Simulation of continuous catalytic conversion of glycerol into lactic acid in a microreactor system: A CFD study

Abstract

Hand in hand with the flourish of the biodiesel industry, glycerol (GLY) as an inconvenient by-product has generated environmental and sustainability concerns. Devising measures for efficient transformation of GLY into value-added products is a promising solution. In this contribution, the transformation of GLY to lactic acid (LA) as a valuable chemical was investigated in a continuous process for industrial applications. In this regard, a catalytic method using heterogeneous Cu nanoparticles in NaOH solution was studied in a microreactor by a CFD simulation. A seven-inlet micromixer comprising an optimized mixing unit was incorporated for uniform distribution of the species.
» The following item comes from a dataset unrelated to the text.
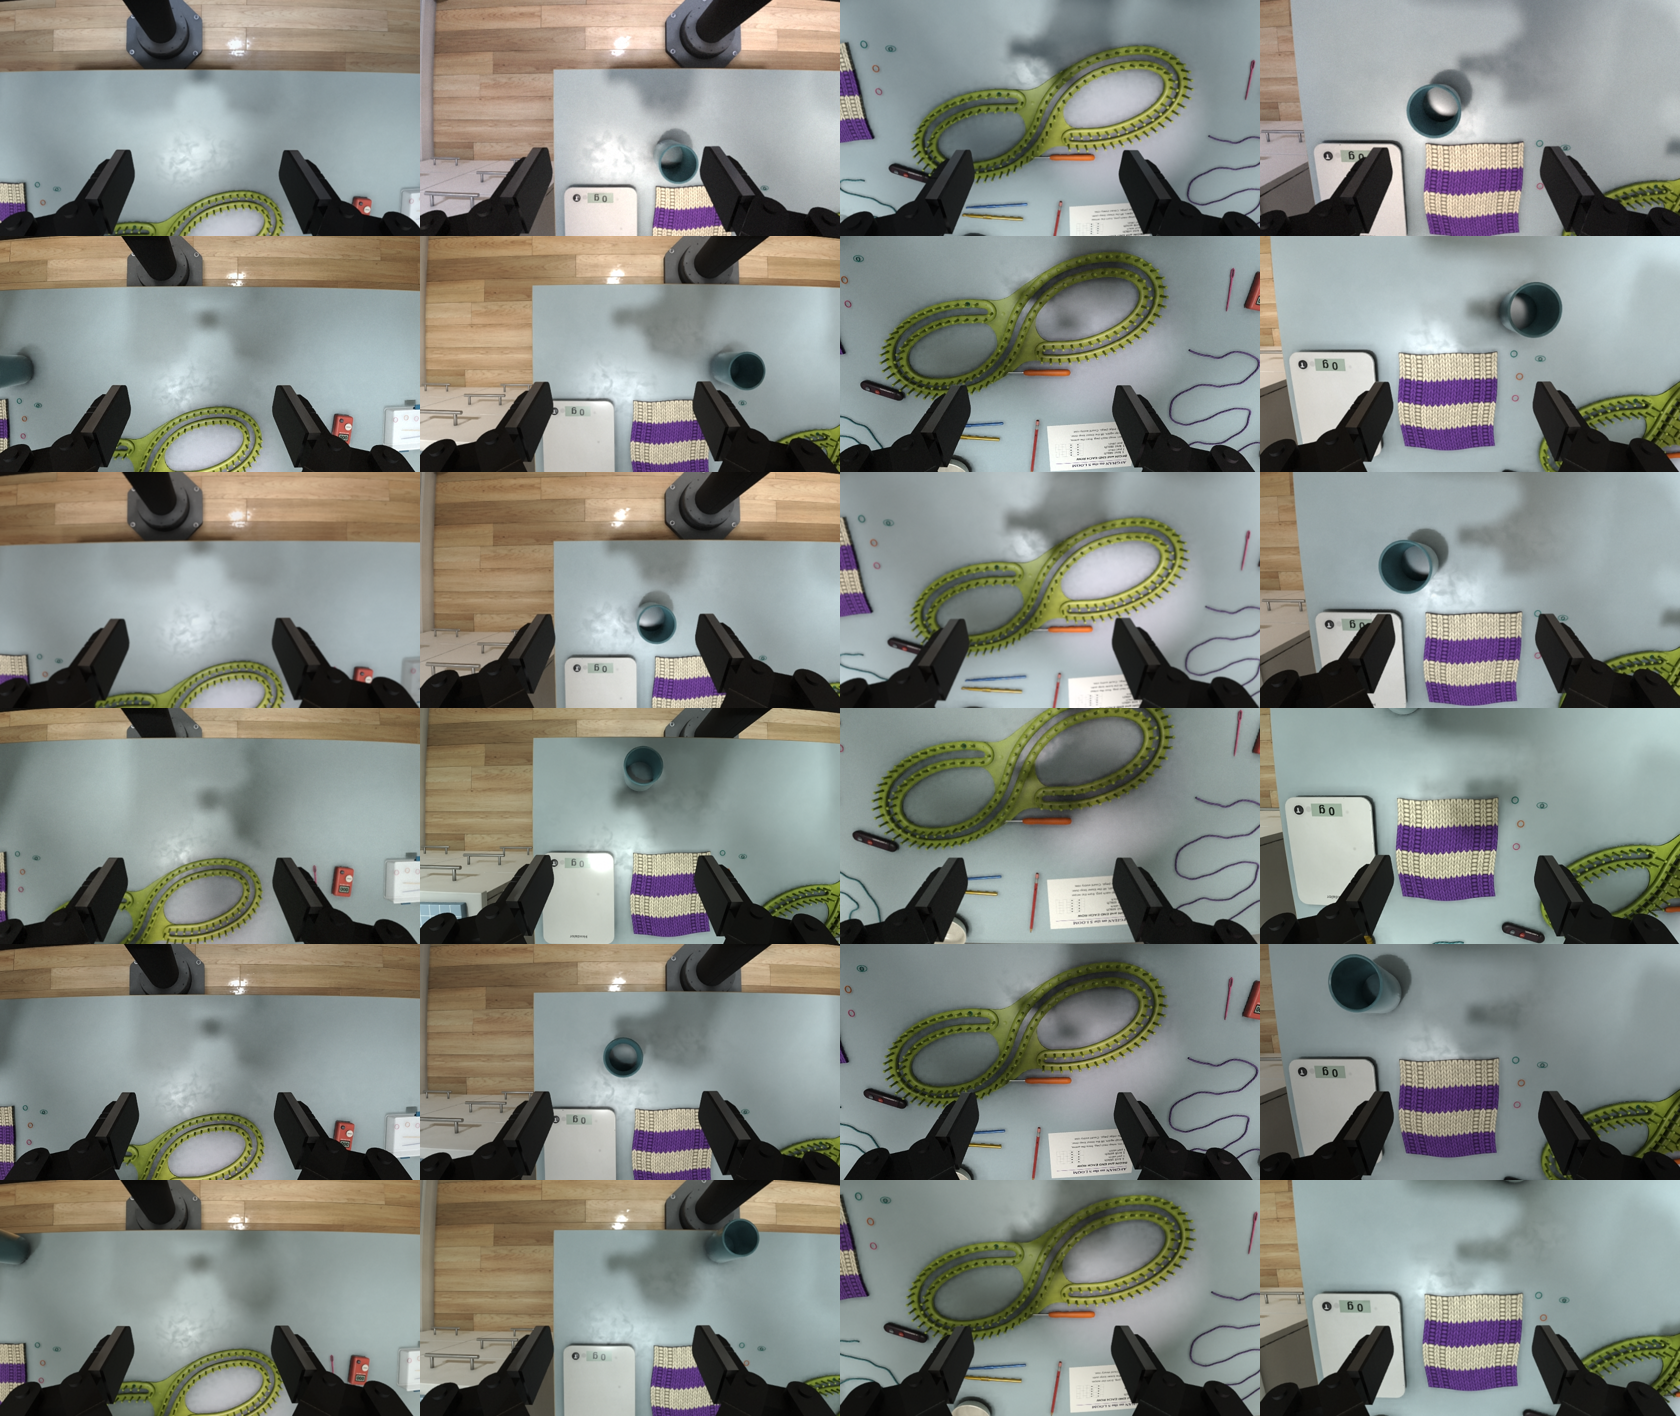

The effects of various parameters upon the process performance were considered and the optimum points were determined. Also, the extent of the influence of each variable on LA yield was evaluated using sensitivity analysis techniques. While higher LA yield could be obtained at extreme scenarios, optimum values of the Re and temperature for obtaining the maximum performance under sensible operating conditions were determined to be 0.108 and 510.1 K which led to the optimum yields of 67.8% and 59.5%, respectively. Moreover, the sensitivity analysis revealed that the molar ratio of OH−/GLY and temperature were the most and least significant parameters, respectively.